2021
one more
maura @ 10:11 pm
It’s the weekend and I am adjusting to my new glasses. They’re super pretty, though it’s so weird to see them on my face in the mirror as they’re very different from my old glasses. I’m remembering that I felt exactly this weird 2 summers ago when I first got those old glasses, too. Now I feel so fondly about those old glasses, in large part because of a photo of me and the kid that summer at a family wedding, one of the better pictures ever taken of the two of us. We both look so happy back there in August 2019, anticipating the changes we knew were coming and so totally, completely oblivious to the horrible thing coming that would change so much, has changed so much.

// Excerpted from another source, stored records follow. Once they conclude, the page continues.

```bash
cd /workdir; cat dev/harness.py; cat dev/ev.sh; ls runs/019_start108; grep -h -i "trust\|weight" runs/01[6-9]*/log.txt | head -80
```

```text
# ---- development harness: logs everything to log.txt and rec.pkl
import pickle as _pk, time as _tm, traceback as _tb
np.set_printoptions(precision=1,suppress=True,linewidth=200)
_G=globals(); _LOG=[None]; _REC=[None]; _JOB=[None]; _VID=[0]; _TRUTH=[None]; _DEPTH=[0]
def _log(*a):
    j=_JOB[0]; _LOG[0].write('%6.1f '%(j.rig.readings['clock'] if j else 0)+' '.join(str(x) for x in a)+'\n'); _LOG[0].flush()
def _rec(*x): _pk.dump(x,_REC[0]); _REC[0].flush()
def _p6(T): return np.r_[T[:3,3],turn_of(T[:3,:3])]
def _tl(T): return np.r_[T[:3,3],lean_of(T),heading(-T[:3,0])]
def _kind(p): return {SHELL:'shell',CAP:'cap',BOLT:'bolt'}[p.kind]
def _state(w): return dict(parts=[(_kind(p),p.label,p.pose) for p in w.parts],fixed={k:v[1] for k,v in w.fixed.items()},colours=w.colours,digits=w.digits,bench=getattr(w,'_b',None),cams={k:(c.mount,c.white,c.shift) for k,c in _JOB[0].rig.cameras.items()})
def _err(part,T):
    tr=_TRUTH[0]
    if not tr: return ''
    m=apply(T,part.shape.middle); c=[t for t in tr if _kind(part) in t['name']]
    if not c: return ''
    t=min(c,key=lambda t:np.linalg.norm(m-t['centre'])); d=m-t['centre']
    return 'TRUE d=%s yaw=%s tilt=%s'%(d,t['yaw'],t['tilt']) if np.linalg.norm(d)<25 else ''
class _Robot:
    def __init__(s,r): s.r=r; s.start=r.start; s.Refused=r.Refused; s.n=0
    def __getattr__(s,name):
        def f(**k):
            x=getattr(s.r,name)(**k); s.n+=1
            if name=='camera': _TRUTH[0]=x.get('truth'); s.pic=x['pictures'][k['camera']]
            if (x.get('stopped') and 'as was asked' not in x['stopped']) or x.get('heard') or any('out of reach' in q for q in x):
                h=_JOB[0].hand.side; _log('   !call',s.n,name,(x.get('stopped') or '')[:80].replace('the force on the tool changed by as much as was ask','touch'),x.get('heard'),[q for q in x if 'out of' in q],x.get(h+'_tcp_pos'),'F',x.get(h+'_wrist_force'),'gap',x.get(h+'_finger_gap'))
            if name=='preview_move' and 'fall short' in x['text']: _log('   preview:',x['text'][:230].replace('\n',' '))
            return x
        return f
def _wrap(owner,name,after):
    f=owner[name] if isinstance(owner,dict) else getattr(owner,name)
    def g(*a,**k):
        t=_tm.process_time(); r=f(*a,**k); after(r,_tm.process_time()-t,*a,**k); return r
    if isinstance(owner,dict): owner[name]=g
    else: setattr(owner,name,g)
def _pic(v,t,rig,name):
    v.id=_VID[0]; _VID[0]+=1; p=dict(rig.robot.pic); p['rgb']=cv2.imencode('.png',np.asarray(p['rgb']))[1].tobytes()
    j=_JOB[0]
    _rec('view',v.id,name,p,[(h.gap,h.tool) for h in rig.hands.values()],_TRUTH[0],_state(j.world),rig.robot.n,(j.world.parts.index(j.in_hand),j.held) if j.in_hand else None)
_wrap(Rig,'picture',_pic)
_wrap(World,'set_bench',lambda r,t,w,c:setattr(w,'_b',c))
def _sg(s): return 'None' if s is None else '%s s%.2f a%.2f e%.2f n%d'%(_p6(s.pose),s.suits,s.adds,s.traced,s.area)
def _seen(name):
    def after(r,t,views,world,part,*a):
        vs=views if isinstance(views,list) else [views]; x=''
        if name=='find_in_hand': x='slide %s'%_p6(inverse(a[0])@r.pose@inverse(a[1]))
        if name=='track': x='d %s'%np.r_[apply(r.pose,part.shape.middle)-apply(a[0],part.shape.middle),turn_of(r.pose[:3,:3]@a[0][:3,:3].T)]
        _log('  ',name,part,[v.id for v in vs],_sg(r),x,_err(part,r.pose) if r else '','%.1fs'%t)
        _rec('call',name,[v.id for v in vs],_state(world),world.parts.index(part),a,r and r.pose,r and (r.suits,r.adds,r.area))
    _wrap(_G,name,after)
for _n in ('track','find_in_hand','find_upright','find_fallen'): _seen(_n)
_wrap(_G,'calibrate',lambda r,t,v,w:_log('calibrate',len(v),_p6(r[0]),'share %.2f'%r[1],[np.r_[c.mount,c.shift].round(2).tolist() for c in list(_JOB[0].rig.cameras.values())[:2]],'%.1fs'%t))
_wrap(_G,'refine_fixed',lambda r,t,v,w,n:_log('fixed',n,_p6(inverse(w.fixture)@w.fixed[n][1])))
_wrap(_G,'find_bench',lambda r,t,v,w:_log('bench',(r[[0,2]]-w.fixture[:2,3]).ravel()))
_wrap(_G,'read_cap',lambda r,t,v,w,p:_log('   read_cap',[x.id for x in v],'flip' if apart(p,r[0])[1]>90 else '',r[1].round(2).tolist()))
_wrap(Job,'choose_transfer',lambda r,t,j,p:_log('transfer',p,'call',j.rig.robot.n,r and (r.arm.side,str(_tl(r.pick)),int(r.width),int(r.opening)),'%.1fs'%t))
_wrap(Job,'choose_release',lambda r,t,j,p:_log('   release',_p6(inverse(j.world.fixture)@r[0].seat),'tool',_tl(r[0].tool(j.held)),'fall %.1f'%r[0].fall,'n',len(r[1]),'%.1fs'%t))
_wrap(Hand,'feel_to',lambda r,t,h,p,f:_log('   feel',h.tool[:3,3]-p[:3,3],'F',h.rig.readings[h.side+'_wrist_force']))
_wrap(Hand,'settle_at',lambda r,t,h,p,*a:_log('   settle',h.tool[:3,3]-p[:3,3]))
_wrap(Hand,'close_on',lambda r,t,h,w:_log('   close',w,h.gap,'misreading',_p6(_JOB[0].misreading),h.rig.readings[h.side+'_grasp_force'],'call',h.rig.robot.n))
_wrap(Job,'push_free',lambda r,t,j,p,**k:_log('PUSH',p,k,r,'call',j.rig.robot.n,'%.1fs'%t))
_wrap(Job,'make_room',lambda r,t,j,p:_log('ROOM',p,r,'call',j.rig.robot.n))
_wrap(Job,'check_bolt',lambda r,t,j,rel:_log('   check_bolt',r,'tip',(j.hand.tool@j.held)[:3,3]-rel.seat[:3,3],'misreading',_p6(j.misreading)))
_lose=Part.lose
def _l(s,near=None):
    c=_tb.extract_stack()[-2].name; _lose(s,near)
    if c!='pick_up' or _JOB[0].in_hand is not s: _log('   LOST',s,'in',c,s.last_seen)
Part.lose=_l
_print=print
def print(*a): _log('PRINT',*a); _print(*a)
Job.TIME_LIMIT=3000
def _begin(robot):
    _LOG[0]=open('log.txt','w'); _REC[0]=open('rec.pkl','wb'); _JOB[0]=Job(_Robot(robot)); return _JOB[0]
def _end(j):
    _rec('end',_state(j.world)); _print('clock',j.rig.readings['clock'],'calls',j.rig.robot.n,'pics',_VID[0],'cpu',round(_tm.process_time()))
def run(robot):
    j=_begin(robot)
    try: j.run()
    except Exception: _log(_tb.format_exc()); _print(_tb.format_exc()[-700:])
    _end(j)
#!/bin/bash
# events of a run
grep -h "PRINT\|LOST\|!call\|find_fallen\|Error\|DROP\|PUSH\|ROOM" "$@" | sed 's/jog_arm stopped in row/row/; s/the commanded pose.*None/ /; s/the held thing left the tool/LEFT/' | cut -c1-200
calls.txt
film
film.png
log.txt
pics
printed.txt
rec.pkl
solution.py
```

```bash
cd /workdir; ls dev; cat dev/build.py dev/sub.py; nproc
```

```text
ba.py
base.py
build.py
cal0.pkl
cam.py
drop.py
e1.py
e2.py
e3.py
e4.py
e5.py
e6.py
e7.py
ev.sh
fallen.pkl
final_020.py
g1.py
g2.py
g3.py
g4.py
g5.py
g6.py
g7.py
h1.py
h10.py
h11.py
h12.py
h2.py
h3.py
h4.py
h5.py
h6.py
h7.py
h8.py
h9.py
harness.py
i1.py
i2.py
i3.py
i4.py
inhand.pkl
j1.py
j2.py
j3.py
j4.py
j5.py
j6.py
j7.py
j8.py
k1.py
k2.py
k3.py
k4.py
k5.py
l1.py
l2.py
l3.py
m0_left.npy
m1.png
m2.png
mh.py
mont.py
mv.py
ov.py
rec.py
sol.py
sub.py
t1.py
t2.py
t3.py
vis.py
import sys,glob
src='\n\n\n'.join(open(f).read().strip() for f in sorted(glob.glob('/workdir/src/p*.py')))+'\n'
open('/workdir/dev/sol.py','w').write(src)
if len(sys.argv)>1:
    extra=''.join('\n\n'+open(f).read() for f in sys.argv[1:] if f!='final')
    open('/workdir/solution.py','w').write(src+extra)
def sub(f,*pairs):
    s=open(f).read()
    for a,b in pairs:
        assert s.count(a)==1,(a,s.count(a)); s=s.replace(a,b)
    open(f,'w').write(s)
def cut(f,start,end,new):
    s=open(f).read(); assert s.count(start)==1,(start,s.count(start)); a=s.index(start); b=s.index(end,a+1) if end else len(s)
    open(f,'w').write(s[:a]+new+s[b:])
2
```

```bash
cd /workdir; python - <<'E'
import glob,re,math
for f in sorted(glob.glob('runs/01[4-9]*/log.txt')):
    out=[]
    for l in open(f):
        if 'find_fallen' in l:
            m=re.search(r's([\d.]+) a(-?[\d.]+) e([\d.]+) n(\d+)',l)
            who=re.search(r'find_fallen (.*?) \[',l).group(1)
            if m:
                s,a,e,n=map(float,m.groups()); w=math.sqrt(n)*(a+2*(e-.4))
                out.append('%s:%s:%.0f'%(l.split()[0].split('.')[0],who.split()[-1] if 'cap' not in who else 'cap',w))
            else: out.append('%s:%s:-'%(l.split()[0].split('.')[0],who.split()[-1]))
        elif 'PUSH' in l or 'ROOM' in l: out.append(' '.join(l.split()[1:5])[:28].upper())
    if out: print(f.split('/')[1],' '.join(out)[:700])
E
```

My new glasses are the 5th pair I’ve had since moving to glasses pretty much always, away from contacts, which I guess makes it about a decade of full time glasses. I first got glasses in 6th grade, the classic can’t see the chalkboard in school situation, though with a dad who’s extremely nearsighted it wasn’t exactly unexpected that I’d need them too. I was able to get away with wearing them only in school for about two years before I really started to need them on my face full time in junior high, which was about as awful as the 80s teen movies make it out to be. Why were glasses and braces so devastating to preteens in the old days? Now it’s just no big deal, which of course is the way it should always have been.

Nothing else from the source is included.